“Follow the Yellow Brick Road.”

    There’s a big divide between Hollywood and Silicon Valley these days and I’m not referring to the lonely six-hour stretch of the 5 Freeway. I traveled that road last week to take some meetings and noticed differences in the landscape between the two locales and it’s something more than the change from palm trees to pines.

            In Hollywood, there’s a certain insistence that one is the last on to sign on to a project, to be the last piece of the puzzle that gets the project a “greenlight.” Investors are reluctant to be the first ones to dive in, most preferring a “packaged” project that already has stars, directors and some initial financing attached. Often, stars won’t sign on until a suitable director and screenplay are in place. Usually, agents will wait until money is there before they sign any of their clients to a project, ensuring that they get what they hope to be a generous 10% commission. Which all goes back to the investors waiting for these elements to fall into place before they’ll put up the money. The system is a catch-22 that can drive an entrepreneurial independent filmmaker crazy.

            This “last-one-in” philosophy extends to many facets of the business – last one to show up to a meeting or lunch, there’s no wait; last ones to commit to digital technology or a streaming video service; last ones to realize that this way of doing business is causing some of the most creative minds to forgo Los Angeles for Palo Alto.

            Contrast that with Silicon Valley, the land of early adopters.

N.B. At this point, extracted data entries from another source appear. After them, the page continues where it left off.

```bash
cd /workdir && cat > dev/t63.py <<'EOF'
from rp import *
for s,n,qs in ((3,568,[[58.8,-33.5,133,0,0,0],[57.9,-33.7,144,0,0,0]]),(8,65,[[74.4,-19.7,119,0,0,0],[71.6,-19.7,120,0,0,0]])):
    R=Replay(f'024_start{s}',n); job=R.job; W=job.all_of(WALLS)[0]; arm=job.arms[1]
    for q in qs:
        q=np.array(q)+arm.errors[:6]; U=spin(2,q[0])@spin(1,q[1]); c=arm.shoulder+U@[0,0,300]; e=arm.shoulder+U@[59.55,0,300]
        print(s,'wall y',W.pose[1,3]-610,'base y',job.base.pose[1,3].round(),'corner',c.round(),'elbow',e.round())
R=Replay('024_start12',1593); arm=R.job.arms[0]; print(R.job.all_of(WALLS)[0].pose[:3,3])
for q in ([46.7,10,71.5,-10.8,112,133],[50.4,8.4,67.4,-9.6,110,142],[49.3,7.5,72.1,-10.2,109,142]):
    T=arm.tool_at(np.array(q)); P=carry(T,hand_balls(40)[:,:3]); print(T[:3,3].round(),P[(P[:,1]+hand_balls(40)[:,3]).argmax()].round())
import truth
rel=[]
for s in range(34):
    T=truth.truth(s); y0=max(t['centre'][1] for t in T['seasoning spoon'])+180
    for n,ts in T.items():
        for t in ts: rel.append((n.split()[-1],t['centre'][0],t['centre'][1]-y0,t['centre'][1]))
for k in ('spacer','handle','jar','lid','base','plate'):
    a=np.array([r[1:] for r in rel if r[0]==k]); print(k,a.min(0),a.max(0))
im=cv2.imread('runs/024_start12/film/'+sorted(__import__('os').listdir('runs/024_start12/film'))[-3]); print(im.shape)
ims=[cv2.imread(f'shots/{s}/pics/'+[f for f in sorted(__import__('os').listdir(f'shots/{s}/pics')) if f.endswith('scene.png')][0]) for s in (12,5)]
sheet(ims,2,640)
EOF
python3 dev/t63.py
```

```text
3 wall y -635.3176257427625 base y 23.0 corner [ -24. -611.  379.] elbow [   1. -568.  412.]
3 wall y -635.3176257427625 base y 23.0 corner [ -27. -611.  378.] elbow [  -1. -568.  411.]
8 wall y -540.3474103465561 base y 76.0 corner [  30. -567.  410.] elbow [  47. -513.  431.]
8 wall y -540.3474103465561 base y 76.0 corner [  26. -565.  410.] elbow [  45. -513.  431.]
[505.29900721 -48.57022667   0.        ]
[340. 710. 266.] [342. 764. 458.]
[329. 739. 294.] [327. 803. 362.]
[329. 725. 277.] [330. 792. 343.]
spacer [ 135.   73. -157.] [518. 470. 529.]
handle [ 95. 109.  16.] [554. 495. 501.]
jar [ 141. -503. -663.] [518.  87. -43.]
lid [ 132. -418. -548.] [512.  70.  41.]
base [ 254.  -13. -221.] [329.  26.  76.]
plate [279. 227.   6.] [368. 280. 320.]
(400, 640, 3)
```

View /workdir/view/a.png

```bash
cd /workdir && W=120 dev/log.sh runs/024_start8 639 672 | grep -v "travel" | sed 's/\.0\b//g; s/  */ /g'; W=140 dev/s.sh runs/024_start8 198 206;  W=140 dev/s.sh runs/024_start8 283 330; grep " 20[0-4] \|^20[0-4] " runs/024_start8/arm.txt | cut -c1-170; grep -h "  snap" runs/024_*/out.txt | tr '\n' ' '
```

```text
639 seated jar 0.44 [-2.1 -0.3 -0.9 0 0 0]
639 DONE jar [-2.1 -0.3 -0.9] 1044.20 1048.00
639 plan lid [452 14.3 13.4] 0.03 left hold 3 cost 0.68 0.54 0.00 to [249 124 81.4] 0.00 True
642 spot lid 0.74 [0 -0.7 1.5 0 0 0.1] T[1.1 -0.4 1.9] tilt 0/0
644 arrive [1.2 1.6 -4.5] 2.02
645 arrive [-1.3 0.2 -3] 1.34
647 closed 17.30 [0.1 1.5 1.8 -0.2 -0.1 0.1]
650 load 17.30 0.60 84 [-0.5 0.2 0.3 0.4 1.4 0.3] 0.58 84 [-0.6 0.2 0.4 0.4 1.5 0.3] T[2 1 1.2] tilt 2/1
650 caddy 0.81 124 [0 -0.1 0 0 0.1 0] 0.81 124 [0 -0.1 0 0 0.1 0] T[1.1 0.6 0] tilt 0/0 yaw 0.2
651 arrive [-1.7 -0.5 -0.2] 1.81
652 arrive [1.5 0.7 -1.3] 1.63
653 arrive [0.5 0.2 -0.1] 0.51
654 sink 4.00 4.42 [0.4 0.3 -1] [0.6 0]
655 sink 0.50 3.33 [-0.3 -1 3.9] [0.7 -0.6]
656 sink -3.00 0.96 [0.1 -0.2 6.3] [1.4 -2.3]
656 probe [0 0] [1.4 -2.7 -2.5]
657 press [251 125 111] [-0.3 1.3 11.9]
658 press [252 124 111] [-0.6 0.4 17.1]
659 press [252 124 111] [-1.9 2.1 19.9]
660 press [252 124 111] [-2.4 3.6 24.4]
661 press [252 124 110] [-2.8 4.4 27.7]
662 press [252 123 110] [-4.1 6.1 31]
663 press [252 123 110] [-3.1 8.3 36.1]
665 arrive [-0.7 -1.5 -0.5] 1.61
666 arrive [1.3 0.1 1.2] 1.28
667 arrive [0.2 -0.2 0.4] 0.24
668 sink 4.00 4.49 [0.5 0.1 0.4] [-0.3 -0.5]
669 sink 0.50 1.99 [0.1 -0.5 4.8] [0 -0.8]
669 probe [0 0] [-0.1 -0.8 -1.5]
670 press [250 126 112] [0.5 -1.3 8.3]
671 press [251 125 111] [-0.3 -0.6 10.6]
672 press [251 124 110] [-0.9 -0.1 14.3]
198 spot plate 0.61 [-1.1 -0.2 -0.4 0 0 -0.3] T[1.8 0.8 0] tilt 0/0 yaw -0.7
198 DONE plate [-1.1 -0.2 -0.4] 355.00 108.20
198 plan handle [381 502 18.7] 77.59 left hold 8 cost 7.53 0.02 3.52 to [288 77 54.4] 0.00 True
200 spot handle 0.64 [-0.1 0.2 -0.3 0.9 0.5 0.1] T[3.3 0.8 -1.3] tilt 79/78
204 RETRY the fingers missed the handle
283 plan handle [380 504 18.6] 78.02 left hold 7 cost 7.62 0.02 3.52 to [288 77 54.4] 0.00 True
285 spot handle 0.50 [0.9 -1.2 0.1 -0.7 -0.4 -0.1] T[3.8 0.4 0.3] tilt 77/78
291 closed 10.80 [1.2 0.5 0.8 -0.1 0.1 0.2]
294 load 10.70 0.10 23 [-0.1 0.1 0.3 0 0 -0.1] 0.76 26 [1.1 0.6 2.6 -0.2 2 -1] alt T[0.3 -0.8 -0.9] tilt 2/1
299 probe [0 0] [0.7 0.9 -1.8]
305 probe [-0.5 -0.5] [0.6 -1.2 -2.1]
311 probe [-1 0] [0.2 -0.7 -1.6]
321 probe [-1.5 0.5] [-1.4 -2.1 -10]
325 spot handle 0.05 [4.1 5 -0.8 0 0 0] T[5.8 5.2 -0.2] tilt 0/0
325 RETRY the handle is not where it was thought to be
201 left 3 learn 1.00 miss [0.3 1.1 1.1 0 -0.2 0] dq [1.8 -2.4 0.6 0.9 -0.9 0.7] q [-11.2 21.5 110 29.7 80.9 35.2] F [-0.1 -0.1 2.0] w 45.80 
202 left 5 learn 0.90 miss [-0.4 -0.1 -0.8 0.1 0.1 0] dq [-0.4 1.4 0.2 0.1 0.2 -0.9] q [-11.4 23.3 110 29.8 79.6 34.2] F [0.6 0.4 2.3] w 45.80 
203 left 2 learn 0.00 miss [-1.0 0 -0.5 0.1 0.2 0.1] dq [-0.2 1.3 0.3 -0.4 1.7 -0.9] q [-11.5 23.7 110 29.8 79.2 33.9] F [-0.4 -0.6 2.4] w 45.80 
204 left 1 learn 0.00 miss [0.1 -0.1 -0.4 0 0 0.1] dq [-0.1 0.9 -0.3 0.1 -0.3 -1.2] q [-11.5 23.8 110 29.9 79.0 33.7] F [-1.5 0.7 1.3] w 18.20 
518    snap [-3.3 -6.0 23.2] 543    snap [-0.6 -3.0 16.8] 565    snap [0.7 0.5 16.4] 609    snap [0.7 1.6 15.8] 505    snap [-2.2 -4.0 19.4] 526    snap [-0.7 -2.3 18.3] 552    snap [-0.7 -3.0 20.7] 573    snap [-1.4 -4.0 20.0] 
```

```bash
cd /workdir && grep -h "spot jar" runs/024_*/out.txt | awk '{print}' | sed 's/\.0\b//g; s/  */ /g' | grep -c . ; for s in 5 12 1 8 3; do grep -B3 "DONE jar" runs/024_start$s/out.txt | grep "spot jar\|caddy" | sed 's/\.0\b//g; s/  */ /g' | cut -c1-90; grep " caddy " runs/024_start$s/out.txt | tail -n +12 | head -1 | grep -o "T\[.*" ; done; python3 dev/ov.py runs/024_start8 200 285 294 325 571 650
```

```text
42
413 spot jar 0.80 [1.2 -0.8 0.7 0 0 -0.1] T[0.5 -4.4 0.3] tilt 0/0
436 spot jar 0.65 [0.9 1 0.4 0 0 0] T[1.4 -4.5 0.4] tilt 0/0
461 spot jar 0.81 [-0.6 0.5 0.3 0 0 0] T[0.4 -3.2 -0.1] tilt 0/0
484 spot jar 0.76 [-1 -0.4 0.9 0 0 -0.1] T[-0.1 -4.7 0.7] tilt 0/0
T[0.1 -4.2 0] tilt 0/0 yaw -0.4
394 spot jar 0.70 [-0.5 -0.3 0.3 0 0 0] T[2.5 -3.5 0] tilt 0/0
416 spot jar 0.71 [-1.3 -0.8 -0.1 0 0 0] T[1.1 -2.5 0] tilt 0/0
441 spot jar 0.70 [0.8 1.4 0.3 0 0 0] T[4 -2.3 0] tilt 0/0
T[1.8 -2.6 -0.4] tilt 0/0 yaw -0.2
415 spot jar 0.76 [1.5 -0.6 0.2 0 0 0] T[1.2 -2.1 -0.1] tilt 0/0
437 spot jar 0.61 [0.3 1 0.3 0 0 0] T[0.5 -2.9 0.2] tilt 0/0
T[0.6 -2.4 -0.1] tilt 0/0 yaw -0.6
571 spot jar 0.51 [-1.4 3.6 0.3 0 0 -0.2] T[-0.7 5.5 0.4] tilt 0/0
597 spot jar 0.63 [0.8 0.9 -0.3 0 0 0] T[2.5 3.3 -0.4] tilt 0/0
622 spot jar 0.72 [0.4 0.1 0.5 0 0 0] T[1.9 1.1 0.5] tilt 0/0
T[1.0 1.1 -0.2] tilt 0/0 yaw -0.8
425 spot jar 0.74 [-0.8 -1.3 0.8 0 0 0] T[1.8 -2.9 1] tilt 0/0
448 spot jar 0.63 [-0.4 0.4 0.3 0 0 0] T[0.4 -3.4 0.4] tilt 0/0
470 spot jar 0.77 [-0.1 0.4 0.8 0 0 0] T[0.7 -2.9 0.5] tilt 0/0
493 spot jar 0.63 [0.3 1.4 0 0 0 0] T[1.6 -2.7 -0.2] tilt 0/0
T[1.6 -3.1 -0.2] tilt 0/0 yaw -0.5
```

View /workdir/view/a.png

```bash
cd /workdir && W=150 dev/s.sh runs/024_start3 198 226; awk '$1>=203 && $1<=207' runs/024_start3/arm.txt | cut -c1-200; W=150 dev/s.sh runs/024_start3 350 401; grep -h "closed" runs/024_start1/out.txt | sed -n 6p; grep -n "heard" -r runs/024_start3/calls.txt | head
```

In conversations about the players in the start-up world (gossip is at least a commonality between us), a person is often referenced as “the third or fourth one ‘in’ at fill-in-the-blank start-up” or “the first investor” on a particular venture. There’s a certain pride that comes with taking a risk on a new idea early, as opposed to hopping on and taking credit when it’s a done deal.

            The “first-one-in” mentality implies a certain amount of foresight and skill. This entrepreneurial spirit finds older investors teaming up with young tech school dropouts and creating the most innovative games, social media sites and interactive technologies, many of which are not just forms of distribution for us but actually supplanting the content we create down here.

            It’s probably no coincidence that filmmakers who’ve been early adopters have fled the antiquated methods of Tinseltown – Lucasfilm and Pixar, both computer graphics-heavy and highly profitable film enterprises spring immediately to mind. Perhaps it’s time to introduce Hollywood to a physics term that the science majors in Silicon Valley are probably more than familiar with – “the path of least resistance.” It’s the road that people want to take in getting great ideas off the ground. And that road, at least for now, seems to be heading north.

Gina Hall is a writer/producer with more than 10 years experience in television, documentary and feature film production. She is a graduate of USC’s school of Cinematic Arts and lives in Los Angeles. Follow her on Twitter @GScottEnt.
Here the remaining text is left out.